Ternyata tantangan sebenarnya adalah memberi aturan itu cukup konteks untuk membuat keputusan yang tepat.
Sebuah dApp bisa memverifikasi pengguna di sisi front end, tetapi smart contract tidak peduli apa yang terjadi sebelum transaksi mencapai mereka.
Pertanyaan sebenarnya itu sederhana:
Apakah alamat ini boleh menjalankan aksi ini?
Jika jawabannya ada di luar jalur transaksi, para pembangun menghadapi dilema:
* Simpan semuanya di onchain, tetapi terima konteks yang terbatas.

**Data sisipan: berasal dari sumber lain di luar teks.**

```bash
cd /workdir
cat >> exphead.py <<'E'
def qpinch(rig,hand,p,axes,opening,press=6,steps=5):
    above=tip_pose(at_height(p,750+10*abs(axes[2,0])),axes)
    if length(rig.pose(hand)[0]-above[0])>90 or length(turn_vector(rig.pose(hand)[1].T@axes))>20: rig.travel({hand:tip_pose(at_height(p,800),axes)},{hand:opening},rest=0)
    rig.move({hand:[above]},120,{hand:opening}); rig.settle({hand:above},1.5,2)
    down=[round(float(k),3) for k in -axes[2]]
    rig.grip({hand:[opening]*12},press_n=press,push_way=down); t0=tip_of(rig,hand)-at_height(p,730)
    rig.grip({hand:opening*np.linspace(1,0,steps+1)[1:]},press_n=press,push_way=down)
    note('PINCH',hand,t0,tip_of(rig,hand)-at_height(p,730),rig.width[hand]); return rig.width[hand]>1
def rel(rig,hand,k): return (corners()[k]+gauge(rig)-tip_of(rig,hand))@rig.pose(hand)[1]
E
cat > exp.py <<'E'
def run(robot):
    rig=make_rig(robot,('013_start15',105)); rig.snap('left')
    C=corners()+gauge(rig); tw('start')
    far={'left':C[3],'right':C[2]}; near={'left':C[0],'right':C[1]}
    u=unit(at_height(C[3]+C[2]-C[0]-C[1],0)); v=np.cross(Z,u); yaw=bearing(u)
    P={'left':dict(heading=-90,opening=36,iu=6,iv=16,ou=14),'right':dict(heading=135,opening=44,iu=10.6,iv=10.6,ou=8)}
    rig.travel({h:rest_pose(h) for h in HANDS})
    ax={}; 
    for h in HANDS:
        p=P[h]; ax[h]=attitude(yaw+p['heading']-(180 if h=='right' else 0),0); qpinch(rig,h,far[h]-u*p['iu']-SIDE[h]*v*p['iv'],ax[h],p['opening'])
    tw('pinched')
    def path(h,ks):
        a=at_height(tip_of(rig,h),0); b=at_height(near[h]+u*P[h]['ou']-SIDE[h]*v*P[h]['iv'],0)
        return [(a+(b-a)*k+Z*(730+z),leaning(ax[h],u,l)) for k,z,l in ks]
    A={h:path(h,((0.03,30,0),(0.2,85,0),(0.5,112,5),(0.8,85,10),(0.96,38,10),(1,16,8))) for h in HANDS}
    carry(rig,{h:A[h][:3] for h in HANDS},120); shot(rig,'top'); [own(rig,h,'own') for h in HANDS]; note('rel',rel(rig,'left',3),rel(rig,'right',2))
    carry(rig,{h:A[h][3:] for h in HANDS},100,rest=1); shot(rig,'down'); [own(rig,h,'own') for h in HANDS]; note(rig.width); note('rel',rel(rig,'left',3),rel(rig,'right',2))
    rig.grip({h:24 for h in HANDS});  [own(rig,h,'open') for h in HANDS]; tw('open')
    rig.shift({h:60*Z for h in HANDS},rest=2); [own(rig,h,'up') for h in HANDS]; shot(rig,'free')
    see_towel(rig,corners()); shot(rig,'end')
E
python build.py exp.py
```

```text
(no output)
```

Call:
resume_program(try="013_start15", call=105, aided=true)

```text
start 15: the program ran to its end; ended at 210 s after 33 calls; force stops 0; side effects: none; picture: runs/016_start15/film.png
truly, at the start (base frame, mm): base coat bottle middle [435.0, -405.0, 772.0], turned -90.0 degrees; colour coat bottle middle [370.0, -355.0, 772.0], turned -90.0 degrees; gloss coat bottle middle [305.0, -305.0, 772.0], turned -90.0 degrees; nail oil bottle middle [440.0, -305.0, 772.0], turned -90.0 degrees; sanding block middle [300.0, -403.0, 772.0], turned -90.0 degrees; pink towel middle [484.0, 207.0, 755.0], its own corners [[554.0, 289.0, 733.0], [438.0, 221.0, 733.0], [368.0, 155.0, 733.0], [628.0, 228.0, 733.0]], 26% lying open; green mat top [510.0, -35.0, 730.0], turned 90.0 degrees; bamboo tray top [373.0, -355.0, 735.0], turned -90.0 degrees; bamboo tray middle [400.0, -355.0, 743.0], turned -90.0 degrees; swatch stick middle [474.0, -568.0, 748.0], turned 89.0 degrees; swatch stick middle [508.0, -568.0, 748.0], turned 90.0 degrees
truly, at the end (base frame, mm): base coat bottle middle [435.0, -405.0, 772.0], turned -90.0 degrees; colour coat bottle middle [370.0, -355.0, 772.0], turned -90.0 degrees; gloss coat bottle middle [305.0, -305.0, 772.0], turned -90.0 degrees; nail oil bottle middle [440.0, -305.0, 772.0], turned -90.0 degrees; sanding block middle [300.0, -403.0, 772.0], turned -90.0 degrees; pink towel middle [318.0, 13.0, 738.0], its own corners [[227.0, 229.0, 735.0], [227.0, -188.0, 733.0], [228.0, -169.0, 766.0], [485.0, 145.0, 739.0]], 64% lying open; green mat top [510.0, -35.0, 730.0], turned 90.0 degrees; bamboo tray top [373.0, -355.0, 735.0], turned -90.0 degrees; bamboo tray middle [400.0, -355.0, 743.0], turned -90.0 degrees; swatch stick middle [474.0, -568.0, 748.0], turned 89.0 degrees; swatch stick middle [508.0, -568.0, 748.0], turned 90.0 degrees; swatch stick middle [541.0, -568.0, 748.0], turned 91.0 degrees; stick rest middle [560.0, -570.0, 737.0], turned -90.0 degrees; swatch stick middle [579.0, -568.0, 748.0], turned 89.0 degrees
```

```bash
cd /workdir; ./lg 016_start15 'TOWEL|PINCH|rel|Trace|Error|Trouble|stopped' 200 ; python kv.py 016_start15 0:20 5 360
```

* Atau andalkan pengecekan offchain dan percaya bahwa itu benar-benar diterapkan.
Karena itulah pendekatan
@NewtonProtocol yang menonjol bagiku.
Dengan menghadirkan konteks eksternal yang terverifikasi ke dalam keputusan kebijakan tingkat transaksi, otorisasi bisa terjadi sebelum nilai berpindah—bukan setelah.
Status domisili, sinyal risiko, dan pengecekan kepatuhan menjadi bagian dari eksekusi, bukan sekadar pemikiran belakangan.
Karena titik terlemah tidak selalu kode yang buruk.
Kadang-kadang itu aturan yang tidak pernah punya informasi cukup untuk berkata tidak.
Otomasi tidak hanya membutuhkan agen yang lebih cerdas.
Ia membutuhkan aturan yang lebih cerdas dan peka konteks.